One big downside of fix a flat vs slime is its more of a one-time thing. It eventually settles/hardens. Slime type products generally stay liquid and are constantly sloshing around in the tire waiting for new leaks to plug.

And im surprised people are saying they used tubes and haven't added air in years. If you get an actual puncture (not just a leak due to poor surfaces in the bead area, etc), a tubed tire will go flat just as easy as a tubeless one. A couple of times when i replaced tires on small riders, i cut up the old tire with a carpet knife and put the old tread inside the new tire as a 'liner' to protect to tube. They actually sell ready-made liners like that for some larger tires. But when you get into big ag tires on big tractors, it takes a lot more to have an actual puncture in the first place. I have mesquite thorns out here that'll go right through my shoe and give me a strong urge to kill, but same thorns wouldn't make it all the way through the thick rubber on a big tractor tire.
 
   / Flat fixers, Slime vs Fix-a-Flat vs others. #12  
One big downside of fix a flat vs slime is its more of a one-time thing. It eventually settles/hardens. Slime type products generally stay liquid and are constantly sloshing around in the tire waiting for new leaks to plug.

And im surprised people are saying they used tubes and haven't added air in years.
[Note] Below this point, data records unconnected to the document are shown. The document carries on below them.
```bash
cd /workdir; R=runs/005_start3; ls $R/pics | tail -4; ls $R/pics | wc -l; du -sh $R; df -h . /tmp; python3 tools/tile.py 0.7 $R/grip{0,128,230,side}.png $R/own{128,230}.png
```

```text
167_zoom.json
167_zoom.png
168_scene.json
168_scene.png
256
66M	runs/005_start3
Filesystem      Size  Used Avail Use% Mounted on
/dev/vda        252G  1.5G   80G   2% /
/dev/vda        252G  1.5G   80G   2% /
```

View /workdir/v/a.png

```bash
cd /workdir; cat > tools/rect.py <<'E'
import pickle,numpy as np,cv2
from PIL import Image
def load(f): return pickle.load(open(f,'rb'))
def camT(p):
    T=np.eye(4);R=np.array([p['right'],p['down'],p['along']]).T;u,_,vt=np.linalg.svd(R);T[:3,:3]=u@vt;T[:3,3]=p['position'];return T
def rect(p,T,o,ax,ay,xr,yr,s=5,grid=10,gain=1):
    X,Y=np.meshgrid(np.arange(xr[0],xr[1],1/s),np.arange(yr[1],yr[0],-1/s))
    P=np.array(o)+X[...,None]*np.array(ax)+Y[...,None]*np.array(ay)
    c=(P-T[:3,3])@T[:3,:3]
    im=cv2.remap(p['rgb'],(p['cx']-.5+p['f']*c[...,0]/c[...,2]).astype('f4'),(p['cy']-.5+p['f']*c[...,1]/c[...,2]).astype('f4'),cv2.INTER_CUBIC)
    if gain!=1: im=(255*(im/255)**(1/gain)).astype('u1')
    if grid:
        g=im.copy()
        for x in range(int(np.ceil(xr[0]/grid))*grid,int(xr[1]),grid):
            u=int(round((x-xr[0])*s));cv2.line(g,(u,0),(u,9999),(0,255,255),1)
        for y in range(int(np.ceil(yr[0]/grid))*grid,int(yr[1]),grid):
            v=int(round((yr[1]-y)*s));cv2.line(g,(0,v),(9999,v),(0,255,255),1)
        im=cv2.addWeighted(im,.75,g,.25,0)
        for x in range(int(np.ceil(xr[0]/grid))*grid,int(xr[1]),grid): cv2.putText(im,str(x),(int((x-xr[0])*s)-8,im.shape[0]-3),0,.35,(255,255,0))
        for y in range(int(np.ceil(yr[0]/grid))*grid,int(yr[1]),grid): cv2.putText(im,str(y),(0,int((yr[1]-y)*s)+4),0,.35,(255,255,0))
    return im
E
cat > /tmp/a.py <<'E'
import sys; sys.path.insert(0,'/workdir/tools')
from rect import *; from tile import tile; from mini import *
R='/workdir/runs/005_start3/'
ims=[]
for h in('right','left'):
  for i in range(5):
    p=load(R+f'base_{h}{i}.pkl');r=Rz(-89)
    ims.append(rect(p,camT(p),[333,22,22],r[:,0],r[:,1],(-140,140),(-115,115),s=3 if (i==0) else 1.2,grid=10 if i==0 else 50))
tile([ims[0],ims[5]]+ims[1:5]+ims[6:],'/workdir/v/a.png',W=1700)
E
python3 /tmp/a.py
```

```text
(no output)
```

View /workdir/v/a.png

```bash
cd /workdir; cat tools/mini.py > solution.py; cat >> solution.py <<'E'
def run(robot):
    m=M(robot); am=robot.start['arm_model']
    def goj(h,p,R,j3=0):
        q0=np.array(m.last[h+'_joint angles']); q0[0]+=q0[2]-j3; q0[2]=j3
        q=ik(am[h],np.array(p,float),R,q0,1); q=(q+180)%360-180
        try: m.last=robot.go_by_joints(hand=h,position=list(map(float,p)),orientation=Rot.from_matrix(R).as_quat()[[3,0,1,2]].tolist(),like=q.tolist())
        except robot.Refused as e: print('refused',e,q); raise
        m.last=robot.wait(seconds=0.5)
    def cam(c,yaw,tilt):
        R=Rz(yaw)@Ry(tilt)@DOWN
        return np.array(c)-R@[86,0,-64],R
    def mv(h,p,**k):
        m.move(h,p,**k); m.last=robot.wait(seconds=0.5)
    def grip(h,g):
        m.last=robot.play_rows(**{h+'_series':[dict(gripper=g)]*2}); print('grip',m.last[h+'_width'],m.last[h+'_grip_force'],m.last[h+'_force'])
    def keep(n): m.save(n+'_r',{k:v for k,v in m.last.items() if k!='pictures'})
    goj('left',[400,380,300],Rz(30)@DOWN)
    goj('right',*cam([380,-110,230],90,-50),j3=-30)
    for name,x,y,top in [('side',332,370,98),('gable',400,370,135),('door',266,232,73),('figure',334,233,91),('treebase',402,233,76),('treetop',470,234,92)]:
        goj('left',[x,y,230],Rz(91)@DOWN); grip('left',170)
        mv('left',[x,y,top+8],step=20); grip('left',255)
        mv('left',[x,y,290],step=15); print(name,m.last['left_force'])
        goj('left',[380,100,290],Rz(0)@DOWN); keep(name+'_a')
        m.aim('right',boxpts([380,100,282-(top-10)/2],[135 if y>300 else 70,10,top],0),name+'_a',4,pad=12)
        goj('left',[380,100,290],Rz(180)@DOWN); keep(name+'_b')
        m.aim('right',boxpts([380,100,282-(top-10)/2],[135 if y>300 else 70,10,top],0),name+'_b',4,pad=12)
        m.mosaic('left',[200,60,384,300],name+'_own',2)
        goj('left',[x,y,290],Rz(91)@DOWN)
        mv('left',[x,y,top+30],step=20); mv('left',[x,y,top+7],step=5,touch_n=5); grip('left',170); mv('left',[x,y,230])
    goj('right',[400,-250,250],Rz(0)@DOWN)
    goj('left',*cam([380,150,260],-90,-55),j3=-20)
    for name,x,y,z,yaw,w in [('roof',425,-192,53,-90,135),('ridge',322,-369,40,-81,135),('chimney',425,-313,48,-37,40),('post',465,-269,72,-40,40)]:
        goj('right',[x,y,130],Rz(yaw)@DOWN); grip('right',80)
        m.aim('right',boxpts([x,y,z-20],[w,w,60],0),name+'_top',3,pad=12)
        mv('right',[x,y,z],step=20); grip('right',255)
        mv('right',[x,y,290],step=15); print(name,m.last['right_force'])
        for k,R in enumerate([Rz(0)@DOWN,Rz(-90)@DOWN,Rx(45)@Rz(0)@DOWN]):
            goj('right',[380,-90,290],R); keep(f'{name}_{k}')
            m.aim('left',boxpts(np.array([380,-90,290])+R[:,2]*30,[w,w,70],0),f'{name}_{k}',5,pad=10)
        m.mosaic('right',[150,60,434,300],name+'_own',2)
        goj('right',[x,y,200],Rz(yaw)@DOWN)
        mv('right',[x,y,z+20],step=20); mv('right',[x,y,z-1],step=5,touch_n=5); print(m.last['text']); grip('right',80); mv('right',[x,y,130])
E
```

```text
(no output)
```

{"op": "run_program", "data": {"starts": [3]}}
If you get an actual puncture (not just a leak due to poor surfaces in the bead area, etc), a tubed tire will go flat just as easy as a tubeless one. A couple of times when i replaced tires on small riders, i cut up the old tire with a carpet knife and put the old tread inside the new tire as a 'liner' to protect to tube. They actually sell ready-made liners like that for some larger tires. But when you get into big ag tires on big tractors, it takes a lot more to have an actual puncture in the first place. I have mesquite thorns out here that'll go right through my shoe and give me a strong urge to kill, but same thorns wouldn't make it all the way through the thick rubber on a big tractor tire.
Wow, I'm glad we don't have thorns like that around here!

A lot of the tire places want you to tell them if you've used some sort of tire sealant before they change tires. Why is that? Is it just that it makes a mess when they dismount tires or is it something else?
 
   / Flat fixers, Slime vs Fix-a-Flat vs others. #14  
A lot of the tire places want you to tell them if you've used some sort of tire sealant before they change tires. Why is that? Is it just that it makes a mess when they dismount tires or is it something else?
Well on car tires the tire is almost always horizontal when you dismount it, which makes it almost impossible to not make a mess if there's a bunch of fluid in the tire. And the mess goes right down into the cracks on your $3000 machine and makes you paranoid and fussy if you're the one who paid for it. :ROFLMAO:

Many larger truck tires, and tube type tires can be dismounted while the wheel is vertical and still on the machine, at which point the fluid only matters if it rises above the bottom of the rim (that's a lot of $$$$ in tire slime).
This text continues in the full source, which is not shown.